Re: any performance difference?

Tech-Archive recommends: Repair Windows Errors & Optimize Windows Performance



There is only 1 answer to questions like this and it is 'run a test'

I appreciate the answer, but as I told, the problem is: run WHERE :)
This code runs under Win32, Win64, Solaris, MacOS and some flavors of
Linux... Each platform has at least a couple of processors (e.g. Mac
Intel/PPC) and a couple of compilers, so you quickly deduce the number of
tests is exponential...
What we need (at the beginning) is some abstract remark, for example: is
it true that calling a function via a pointer improves the branch
prediction?

I have no idea. Branch prediction is CPU specific, so you'd have to answer
this question for each platform your program runs on.
Another problem is that each platform has its own compiler, which performs
different optimizations.

A couple of years ago, I and a couple of colleagues entered a coding
challenge where you got a buffer with consecutive 7 bit characters, so the
first bit of char 1 was the bit right after bit 6 of char 0.
The challenge was to calculate the parity bit of a very large buffer in as
short a time as possible. code size or memory use was not evaluated.
We decided we wanted to win 1st prize so we spent a lot of time on it. The
problem was that once you have made an efficient algorithm, each
optimization becomes CPU dependant.
I went for a lookup based approach and my algorithm was blazing fast on a
PIII with it's superior cache, but it sucked bigtime on a P4 which has a
sucky cache and memory interface.

My colleagues went for a calculation based approach which outperformed mine
with a factor of 50% on a P4, but was slow as molasses on my PIII laptop.

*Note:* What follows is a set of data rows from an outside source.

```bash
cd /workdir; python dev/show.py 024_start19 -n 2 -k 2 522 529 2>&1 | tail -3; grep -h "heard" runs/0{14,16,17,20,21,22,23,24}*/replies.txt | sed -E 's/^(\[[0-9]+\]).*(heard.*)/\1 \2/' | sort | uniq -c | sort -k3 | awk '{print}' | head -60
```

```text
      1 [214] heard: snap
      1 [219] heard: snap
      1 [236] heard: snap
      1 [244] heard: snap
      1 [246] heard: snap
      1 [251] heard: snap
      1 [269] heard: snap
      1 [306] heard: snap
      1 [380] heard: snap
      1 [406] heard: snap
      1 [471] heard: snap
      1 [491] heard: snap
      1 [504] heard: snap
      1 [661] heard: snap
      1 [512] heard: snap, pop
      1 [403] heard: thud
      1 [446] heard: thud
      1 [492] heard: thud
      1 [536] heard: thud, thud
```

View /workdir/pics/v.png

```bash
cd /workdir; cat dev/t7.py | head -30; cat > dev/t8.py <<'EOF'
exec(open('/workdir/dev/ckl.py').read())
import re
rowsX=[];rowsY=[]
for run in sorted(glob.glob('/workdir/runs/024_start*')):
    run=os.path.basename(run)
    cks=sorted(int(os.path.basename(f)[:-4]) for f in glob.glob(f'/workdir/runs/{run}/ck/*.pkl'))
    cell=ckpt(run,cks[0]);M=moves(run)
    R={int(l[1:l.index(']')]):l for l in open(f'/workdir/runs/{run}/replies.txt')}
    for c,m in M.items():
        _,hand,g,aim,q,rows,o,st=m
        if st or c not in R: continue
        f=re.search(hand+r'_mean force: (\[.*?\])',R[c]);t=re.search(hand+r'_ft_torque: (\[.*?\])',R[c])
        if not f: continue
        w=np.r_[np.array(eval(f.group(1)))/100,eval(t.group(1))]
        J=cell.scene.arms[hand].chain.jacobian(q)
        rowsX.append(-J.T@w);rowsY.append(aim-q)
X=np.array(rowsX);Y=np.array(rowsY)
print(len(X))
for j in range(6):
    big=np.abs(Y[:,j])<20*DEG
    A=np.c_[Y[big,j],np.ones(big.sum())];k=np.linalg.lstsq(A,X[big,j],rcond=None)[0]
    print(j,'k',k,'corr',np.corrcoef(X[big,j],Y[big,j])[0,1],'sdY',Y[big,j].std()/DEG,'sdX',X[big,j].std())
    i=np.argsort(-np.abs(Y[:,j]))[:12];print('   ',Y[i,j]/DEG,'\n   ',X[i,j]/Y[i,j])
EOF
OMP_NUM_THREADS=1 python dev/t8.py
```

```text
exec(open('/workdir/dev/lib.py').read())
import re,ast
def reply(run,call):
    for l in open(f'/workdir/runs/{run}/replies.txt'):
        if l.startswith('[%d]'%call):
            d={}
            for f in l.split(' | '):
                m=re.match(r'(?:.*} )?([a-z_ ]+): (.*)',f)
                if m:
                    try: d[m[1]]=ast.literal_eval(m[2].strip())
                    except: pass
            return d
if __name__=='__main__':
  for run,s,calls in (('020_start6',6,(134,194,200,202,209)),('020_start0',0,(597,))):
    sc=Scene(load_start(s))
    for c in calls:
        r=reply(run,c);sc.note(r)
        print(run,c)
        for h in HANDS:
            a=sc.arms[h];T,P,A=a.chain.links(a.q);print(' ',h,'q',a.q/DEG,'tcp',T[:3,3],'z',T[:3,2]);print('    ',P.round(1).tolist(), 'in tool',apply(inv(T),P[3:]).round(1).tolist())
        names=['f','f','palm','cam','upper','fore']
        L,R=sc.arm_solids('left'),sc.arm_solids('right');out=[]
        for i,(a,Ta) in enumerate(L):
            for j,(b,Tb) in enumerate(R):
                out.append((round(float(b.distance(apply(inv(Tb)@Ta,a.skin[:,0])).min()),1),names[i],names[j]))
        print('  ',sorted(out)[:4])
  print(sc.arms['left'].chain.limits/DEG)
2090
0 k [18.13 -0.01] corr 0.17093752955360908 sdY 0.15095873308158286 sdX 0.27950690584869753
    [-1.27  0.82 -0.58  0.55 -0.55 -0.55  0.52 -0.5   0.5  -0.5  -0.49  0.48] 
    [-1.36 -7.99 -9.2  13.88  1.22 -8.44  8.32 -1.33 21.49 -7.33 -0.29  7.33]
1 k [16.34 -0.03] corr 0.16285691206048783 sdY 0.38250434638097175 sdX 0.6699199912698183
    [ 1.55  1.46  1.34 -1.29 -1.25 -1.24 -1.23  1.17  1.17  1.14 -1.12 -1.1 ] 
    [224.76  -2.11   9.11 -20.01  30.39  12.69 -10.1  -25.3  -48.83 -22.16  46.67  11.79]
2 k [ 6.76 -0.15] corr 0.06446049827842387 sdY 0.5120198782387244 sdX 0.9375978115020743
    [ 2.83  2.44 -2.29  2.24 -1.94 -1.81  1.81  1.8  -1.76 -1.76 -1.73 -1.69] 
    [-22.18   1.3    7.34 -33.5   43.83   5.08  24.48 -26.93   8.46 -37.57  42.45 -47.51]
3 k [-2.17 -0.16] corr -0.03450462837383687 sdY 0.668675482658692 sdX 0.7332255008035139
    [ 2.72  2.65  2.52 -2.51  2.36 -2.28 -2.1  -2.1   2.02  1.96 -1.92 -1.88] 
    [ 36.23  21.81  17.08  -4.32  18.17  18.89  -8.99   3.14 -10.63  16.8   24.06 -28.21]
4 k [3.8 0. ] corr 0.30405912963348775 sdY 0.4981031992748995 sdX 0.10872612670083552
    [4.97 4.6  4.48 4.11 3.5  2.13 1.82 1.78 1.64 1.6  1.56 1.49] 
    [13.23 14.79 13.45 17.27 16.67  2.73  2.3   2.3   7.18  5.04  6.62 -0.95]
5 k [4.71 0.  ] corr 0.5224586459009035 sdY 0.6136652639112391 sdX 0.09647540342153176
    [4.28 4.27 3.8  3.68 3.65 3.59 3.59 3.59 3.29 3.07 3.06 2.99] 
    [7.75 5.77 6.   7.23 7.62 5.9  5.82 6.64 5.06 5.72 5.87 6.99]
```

In the end we were beat by one of our customers who has a very good
relationship with the vendor that organized the challenge. He knew the excat
type of machine that was used by the judging committee, confiscated that
same machine somewhere within his company and optimized for that machine.

Moral of the story:
a) there is no good way to optimized across all possible platforms.
b) the only way to know what you will get for performance is to test.

unless these constructs are in tight loops that are executed millions of
times in succession

yes, that's exactly the case: every clock cycle is worth.

I appreciate your problem and I would really like to help you, but you
cannot micro optimize a generic peice of code, and then hope that you will
squeeze every last bit of performance out of the code that is compiled with
different compilers and runs on different platforms.

To get a feel, create 2 testcases in plain C++. your product is cross
platform anyway.
compile for the different platforms and look at the results.
if 1 approach always outperforms the other, go for it.
if not then decide which is most worthwhile.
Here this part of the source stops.